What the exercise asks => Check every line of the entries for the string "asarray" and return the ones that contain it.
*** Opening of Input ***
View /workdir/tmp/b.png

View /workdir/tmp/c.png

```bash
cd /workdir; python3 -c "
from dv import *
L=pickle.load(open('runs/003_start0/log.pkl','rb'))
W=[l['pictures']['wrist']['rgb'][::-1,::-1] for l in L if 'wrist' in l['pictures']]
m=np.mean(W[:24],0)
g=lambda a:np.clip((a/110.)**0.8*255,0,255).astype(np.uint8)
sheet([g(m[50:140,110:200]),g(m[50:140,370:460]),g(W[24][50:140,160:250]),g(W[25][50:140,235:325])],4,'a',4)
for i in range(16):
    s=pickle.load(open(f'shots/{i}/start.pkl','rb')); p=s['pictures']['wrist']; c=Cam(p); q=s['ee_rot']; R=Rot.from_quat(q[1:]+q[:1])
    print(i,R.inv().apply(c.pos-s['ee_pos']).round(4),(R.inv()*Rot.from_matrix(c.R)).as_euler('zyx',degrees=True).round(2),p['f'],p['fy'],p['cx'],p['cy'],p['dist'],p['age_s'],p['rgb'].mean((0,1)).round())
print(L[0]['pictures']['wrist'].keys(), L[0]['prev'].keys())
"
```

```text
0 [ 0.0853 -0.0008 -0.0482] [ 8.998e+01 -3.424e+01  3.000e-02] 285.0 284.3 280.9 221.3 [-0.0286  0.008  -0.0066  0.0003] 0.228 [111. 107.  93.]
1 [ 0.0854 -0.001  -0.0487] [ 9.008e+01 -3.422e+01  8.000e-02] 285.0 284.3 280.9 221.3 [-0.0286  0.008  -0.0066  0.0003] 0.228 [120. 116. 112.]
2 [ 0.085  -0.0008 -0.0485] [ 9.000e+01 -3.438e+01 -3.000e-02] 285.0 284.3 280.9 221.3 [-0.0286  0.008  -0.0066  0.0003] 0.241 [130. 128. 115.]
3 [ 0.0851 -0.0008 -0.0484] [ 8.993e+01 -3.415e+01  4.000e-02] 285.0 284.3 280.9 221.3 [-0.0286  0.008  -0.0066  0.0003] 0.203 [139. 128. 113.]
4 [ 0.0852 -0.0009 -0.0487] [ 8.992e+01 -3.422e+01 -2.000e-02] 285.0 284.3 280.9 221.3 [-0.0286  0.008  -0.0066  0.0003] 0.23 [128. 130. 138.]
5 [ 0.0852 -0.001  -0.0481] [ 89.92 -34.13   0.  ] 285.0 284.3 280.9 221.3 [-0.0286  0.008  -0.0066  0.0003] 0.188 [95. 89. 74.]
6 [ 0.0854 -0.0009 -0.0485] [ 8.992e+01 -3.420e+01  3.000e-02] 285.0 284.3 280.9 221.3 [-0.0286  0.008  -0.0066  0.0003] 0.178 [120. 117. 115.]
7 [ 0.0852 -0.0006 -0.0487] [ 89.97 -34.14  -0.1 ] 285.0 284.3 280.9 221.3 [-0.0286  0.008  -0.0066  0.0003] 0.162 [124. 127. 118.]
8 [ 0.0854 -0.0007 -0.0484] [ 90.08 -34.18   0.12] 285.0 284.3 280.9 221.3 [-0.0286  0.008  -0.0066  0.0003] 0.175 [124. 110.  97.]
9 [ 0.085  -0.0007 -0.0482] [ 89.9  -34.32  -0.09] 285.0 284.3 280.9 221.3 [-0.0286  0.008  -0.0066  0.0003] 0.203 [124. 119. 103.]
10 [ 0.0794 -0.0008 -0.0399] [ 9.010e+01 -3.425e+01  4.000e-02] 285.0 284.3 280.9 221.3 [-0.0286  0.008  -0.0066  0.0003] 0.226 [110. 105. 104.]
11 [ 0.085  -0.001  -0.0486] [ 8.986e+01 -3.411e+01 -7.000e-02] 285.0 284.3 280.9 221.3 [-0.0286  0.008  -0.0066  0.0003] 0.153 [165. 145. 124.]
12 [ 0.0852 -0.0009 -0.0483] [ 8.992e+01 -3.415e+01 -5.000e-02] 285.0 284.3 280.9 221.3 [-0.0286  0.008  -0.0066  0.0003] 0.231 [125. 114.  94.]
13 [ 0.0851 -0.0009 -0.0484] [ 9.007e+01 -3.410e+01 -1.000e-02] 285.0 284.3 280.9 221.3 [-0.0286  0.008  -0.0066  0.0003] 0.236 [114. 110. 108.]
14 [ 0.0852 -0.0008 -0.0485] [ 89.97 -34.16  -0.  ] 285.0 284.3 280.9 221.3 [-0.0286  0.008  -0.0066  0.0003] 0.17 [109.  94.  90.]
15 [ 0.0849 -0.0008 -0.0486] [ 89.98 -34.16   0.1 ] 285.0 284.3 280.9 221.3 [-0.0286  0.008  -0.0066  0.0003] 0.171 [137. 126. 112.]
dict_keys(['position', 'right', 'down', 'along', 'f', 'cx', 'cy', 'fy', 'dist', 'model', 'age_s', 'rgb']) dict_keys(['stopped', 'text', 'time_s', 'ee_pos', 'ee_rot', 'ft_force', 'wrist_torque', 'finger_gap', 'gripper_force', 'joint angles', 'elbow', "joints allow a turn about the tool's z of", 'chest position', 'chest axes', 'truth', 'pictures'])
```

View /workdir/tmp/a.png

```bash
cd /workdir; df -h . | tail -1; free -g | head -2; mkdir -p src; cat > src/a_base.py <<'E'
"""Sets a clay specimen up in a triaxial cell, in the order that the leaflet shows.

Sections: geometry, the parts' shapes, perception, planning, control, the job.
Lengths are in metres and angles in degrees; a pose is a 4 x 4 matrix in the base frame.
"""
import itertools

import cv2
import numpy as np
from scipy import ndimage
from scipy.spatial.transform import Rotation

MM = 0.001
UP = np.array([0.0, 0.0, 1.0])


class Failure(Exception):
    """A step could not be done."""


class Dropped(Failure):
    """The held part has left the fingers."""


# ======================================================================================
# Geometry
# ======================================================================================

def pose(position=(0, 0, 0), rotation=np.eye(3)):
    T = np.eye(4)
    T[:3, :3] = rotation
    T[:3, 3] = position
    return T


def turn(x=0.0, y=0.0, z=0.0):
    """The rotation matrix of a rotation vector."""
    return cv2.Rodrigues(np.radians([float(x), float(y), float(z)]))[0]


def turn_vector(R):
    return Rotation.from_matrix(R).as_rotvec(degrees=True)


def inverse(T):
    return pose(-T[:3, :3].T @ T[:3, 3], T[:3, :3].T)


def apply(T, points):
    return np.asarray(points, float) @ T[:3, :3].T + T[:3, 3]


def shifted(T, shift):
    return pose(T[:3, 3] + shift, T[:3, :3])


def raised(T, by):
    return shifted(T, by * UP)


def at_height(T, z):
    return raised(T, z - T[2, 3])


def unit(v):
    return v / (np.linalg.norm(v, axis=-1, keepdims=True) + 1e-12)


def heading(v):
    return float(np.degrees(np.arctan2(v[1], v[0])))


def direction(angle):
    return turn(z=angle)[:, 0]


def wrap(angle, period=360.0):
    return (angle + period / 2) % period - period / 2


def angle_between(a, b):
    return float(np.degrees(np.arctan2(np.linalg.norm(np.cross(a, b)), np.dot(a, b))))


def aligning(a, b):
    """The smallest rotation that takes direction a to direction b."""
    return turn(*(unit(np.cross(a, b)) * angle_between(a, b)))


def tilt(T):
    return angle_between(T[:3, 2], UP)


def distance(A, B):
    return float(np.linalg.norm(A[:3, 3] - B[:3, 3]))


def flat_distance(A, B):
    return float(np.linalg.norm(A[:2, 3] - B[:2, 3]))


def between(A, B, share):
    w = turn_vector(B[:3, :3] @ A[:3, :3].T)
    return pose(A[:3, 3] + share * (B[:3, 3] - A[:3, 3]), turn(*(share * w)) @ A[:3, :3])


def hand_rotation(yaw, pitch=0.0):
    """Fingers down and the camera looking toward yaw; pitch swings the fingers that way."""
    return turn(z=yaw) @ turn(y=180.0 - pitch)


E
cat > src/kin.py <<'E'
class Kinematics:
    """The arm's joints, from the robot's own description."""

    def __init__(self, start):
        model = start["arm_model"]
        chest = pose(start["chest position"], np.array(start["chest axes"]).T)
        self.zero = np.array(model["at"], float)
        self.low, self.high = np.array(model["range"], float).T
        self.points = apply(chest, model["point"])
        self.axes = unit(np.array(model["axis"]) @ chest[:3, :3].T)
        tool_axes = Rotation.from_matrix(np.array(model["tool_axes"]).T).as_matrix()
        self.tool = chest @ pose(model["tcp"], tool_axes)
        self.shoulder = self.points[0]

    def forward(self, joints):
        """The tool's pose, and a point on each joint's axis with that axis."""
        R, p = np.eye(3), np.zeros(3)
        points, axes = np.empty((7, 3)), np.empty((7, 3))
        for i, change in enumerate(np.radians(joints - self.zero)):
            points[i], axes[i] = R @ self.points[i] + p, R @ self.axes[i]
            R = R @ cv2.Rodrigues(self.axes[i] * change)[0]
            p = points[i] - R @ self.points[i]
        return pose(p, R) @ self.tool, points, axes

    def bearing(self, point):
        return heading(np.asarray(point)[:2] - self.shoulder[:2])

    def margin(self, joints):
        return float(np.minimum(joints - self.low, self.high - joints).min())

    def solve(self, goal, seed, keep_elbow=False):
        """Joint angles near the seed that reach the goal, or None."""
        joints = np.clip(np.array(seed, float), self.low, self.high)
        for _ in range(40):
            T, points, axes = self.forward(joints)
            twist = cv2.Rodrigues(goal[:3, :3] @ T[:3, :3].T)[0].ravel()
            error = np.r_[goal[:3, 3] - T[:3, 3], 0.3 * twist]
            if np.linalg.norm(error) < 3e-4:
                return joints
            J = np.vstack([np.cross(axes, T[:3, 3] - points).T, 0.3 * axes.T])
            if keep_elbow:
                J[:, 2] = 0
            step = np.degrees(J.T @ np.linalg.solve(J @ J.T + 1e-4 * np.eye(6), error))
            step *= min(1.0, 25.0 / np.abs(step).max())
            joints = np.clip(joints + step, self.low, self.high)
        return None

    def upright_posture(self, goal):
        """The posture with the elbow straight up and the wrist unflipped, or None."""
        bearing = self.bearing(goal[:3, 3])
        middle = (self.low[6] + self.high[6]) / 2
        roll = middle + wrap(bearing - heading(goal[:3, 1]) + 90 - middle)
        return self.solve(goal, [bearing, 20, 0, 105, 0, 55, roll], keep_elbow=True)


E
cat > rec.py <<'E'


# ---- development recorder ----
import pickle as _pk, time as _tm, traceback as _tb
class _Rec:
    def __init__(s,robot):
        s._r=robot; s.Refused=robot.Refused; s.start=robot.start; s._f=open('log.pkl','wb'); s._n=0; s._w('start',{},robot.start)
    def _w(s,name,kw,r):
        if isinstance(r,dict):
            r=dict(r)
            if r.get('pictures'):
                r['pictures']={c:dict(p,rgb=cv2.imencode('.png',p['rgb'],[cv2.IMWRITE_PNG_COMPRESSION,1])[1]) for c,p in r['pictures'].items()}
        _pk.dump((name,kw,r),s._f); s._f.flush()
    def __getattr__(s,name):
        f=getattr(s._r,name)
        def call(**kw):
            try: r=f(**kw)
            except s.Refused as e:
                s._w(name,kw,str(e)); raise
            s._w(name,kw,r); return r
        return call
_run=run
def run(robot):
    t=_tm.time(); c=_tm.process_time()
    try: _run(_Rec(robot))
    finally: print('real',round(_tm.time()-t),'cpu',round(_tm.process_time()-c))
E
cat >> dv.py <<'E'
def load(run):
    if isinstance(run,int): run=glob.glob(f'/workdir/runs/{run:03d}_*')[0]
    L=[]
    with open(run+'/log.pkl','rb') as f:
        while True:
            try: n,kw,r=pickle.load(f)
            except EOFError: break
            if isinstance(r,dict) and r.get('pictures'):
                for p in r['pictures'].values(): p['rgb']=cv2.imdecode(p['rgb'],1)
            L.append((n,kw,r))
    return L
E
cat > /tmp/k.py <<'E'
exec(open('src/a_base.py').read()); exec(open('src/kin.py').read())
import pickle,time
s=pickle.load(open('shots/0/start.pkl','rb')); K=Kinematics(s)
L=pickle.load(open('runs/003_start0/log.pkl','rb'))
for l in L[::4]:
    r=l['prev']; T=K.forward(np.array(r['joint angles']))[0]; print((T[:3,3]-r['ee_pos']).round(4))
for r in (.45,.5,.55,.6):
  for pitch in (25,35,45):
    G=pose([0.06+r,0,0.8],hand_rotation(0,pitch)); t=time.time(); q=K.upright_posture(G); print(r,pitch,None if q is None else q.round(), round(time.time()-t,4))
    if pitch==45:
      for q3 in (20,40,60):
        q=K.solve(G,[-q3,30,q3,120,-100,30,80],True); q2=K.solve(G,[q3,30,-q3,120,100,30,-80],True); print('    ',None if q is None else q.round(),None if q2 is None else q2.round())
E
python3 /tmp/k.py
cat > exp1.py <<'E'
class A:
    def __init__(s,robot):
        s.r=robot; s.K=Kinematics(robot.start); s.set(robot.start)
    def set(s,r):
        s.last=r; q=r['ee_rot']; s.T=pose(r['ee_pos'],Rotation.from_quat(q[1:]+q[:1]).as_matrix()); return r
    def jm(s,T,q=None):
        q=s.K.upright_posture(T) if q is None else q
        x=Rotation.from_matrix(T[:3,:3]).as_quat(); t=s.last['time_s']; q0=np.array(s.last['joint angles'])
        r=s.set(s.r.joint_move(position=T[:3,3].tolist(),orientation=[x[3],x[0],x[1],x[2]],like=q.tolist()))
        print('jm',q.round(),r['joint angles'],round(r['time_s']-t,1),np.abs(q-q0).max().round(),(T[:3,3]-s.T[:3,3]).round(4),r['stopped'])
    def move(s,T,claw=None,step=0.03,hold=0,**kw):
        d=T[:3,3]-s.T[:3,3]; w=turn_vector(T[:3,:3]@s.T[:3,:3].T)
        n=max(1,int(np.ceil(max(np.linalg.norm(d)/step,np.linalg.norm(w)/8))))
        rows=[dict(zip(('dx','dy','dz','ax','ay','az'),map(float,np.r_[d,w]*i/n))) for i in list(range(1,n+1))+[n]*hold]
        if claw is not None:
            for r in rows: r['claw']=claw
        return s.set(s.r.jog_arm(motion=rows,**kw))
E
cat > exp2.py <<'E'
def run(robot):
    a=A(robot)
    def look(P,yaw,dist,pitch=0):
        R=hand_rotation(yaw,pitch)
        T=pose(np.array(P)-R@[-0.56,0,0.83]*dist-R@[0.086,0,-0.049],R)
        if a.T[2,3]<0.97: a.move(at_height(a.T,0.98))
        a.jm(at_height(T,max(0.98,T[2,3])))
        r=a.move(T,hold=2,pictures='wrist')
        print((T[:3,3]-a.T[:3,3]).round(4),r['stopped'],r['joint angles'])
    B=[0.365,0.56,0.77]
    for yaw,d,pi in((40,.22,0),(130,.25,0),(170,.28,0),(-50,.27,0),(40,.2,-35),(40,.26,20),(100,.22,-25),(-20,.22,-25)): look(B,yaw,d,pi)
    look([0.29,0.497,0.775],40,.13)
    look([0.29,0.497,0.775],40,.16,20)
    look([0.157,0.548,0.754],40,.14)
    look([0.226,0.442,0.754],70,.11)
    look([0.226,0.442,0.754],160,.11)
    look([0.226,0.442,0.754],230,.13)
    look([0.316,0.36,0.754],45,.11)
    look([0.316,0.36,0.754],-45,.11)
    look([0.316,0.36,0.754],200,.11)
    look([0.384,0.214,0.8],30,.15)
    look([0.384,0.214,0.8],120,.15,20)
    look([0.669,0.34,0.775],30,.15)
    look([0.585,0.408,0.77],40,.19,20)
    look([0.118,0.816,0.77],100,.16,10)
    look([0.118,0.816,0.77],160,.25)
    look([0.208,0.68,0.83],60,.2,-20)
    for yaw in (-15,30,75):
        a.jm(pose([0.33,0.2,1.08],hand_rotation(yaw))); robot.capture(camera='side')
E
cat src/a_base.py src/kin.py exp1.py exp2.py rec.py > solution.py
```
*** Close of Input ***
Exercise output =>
    return np.asarray(points, float) @ T[:3, :3].T + T[:3, 3]
        return heading(np.asarray(point)[:2] - self.shoulder[:2])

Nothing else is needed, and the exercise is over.